血管生成是促血管形成因子和抑制因子協調作用的復雜過程，抑制血管生成的基因主要是通過抑制細胞粘附、細胞因子的作用和血管平滑肌的生長進而抑制血管的生成[10]，其基因表達量均在180日齡時大幅降低，之后也基本上都持續下降。促進血管生成的基因主要是通過促進內皮細胞的增殖和遷移，促進細胞粘附和維持血管穩定來促進血管的生成[11]，部分基因在180日齡時表達量達到了最大，其余基因表達量則在30日齡時達到最大。

各年齡比較組共有5個上調表達的基因，有研究報道，FN1在小鼠及其他脊椎動物胚胎的原腸期就已表達[12-13]，除此之外，其在血管細胞的遷移位點的表達量也很豐富[14]，且在小鼠試驗中，纖連蛋白基因的缺失會導致小鼠的血管等發育異常及死亡[15-16]；NTN4也與血管形成密切相關，試驗表明NTN4在體外可以誘導血管內皮細胞的增殖、遷徙并促進新生血管生成[17]，但FN1、NTN4在牦牛體內血管發育的相關研究均未見報道。
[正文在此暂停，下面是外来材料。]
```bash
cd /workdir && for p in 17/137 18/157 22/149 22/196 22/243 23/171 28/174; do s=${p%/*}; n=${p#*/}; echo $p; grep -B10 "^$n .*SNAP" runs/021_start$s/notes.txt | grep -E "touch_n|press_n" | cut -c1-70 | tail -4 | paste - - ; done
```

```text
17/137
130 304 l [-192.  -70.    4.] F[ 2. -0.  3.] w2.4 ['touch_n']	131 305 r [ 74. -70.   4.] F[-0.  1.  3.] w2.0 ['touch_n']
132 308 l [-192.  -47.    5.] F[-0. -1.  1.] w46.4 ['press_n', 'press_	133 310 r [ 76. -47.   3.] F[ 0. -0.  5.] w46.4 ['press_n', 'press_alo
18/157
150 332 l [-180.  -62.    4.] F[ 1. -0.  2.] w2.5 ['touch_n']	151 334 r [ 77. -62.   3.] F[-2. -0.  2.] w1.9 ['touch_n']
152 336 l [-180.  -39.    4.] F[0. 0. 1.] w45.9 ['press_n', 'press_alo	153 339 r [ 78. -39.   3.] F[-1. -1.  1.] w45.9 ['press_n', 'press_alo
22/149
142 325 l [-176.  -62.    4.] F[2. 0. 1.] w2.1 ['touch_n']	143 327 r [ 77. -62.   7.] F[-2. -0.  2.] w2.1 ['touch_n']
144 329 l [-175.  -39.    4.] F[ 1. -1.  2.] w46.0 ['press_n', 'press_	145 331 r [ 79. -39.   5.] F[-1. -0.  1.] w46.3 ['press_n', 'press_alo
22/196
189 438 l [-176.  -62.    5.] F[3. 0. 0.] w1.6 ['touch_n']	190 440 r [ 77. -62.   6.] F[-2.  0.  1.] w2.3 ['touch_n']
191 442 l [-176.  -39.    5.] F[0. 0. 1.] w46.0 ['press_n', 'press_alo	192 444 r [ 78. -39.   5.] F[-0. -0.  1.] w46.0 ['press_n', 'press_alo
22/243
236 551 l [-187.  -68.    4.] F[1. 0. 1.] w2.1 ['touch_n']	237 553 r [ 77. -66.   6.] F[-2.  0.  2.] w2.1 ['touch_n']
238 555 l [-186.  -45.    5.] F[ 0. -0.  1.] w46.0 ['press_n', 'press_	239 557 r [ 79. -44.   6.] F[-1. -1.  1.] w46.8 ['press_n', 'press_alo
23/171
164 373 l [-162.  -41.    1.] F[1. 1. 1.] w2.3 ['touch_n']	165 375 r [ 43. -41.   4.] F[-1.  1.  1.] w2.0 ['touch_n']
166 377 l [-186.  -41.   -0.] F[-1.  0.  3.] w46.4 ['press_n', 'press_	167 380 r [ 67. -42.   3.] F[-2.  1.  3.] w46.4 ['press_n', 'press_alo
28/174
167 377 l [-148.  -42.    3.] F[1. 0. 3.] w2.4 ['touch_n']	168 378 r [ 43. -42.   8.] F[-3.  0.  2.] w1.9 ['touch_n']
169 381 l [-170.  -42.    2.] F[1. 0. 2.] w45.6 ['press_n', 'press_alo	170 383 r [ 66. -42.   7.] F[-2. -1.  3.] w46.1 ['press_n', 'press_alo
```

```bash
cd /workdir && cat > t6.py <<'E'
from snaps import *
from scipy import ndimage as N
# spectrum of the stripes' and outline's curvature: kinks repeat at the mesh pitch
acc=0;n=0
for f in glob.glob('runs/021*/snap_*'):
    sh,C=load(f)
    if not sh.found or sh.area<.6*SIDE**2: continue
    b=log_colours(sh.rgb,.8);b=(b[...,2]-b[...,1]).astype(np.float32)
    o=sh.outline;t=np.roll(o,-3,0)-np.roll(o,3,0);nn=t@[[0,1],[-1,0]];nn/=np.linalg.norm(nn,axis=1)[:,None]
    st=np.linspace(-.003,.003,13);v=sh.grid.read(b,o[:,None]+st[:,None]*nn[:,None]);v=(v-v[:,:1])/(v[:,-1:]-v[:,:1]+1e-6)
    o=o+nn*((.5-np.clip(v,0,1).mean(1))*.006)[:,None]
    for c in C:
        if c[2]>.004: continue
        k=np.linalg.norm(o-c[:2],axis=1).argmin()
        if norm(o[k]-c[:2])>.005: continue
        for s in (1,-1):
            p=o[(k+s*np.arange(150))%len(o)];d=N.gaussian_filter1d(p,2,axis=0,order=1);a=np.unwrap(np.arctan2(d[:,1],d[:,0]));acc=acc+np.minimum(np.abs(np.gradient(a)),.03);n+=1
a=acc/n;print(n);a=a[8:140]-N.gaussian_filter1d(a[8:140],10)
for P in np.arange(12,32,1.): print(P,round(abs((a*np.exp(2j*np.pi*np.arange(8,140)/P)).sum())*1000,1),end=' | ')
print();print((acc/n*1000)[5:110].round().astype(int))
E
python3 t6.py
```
為研究MIA在爪蟾不同發育階段的表達，對受精卵期(s1)、卵裂期(s4)、原腸胚期(s11)、神經胚期(s13、s18)、尾芽期(s28、s32)的胚胎中MIA的表達量進行檢測，結果顯示：從受精卵開始，MIA的mRNA表達即可檢測，并持續表達于胚胎發育各階段[18]，這與本試驗結果是一致的，在牦牛出生后肺組織的發育過程，血管形成貫徹始終。在視網膜形成過程的相關研究中發現，SEMA3C與視網膜內血管形成有關，對基因敲除處理試驗鼠和對照組中基因表達量進行檢測，試驗組小鼠SEMA3C的表達量明顯降低，SEMA3C對視網膜血管生成有調節作用，其缺失會導致形成的血管不穩定，此外，通過組織學染色觀察到新生血管簇有異常生長和視網膜血管滲漏的情況[19-20]，但大型哺乳動物相關研究并未見報道，這是牦牛相關研究的首次報道。

根據前期組織學研究推測，1～30日齡為物質快速積累時期，30～180日齡為血管快速發育時期[21]。而根據上述分析30日齡和180日齡都有升高比較明顯的血管形成的基因，且差異基因表達數量顯著增加(中插彩版圖2)。可見1～30日齡，再到180日齡這個階段血管生成比較劇烈，其中有些促進血管生成的基因表達量并未在180日齡時達到最高，反而在發育早期達到最高，這些基因可能參與早期的血管生成。